Stanno preparando un'altra riforma in stile split payment. Una «polpetta avveleneta camuffata da favore». Apparentemente a saldo zero, senza costi aggiuntivi per il contribuente. Anzi ufficialmente la motivazione è semplificare la vita alle partite Iva alle prese con l'eredità pesante della pandemia. In realtà i cambiamenti che il governo potrebbe varare a breve potrebbero rivelarsi dannosi per chi svolge un'attività autonoma, con una sottrazione di liquidità proprio nel momento peggiore.

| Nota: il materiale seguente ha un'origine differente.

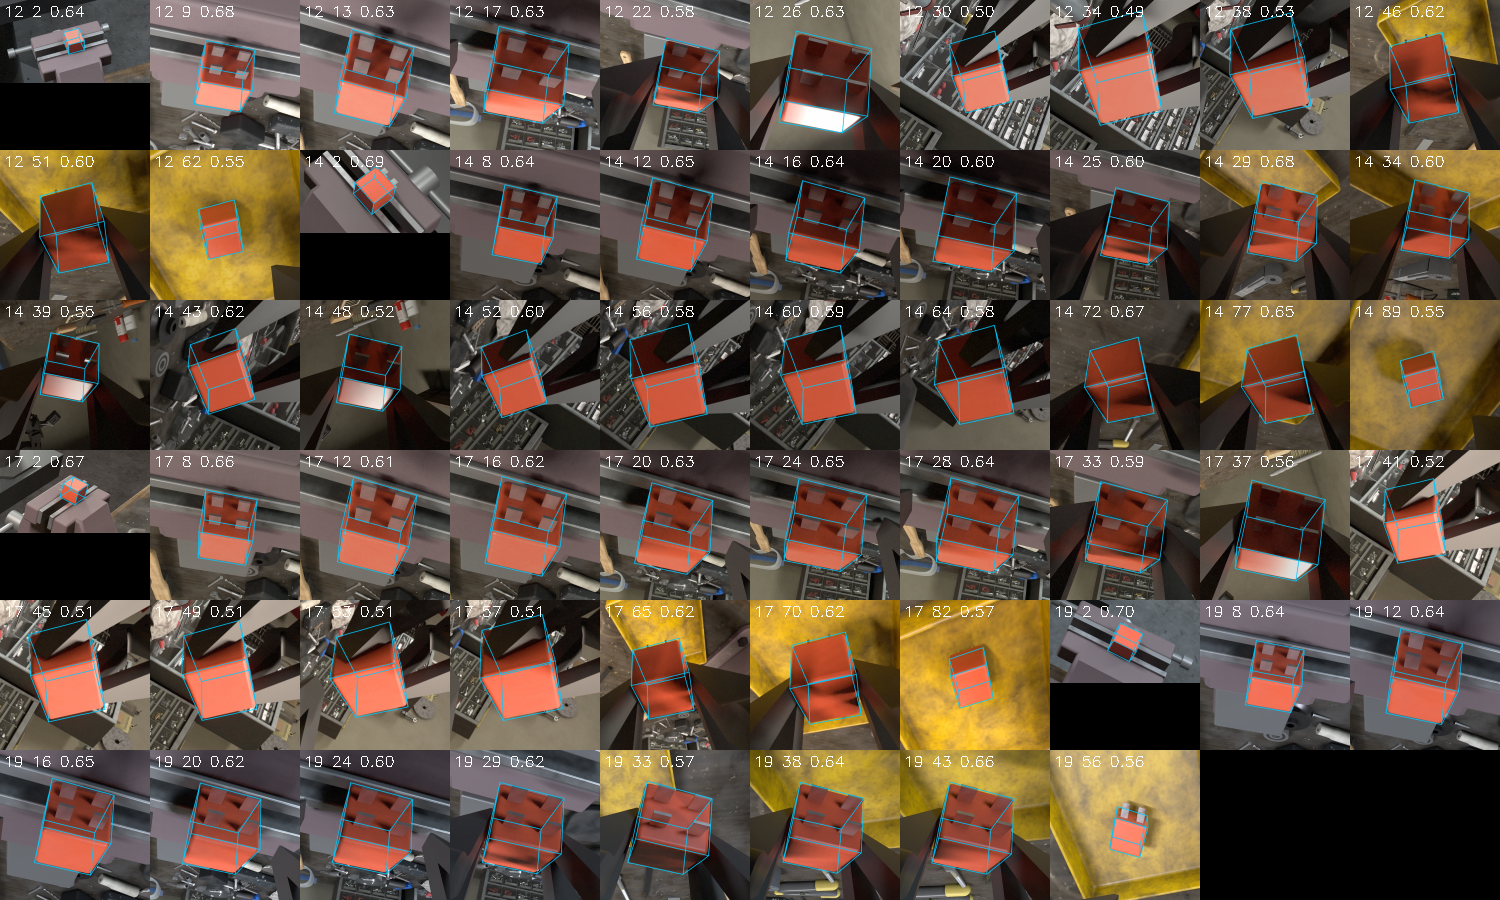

L'allarme è arrivato ancora una volta dall'ex viceministro all'Economia Enrico Zanetti e riguarda un annuncio fatto tempo fa dal direttore dell'Agenzia delle entrate Ruffini. In sintesi, il governo sta studiando di introdurre una riforma nella riscossione delle imposte sul reddito di partite Iva e piccole imprese: l'abbandono del meccanismo basato sugli acconti di giugno e di novembre per passare a un versamento su base mensile o trimestrale. Un criterio puramente di cassa, quindi, simile a quello già in vigore per l'Iva.
Più che una semplificazione un modo per migliorare la situazione di cassa dello Stato, a quanto pare. L'abbandono del metodo degli acconti avrebbe infatti delle motivazioni molto contingenti e poco strutturali. «Essendo il 2020 un annus horribilis per le partite Iva - spiega Zanetti - gli acconti 2021 di giugno e novembre, calcolati sul reddito 2020, saranno molto bassi e l'Erario dovrebbe attendere il saldo di giugno 2022 per incassare. Se invece l'Erario comincia già da febbraio 2021 ad incassare sul reddito provvisorio del mese di gennaio 2021 (e così via mese dopo mese), i soldi entrano nelle casse dello Stato (ed escono dalle tasche delle partite Iva) molto prima».
In sintesi, si sottrarrà liquidità a categorie che nell'anno di imposta appena terminato (quello attuale) hanno sofferto. «La cosa divertente è che questa operazione non viene presentata in questi termini, ma come un cambiamento di semplificazione a vantaggio delle partite Iva», ha commentato Zanetti, che spera ancora di fermare questa riforma.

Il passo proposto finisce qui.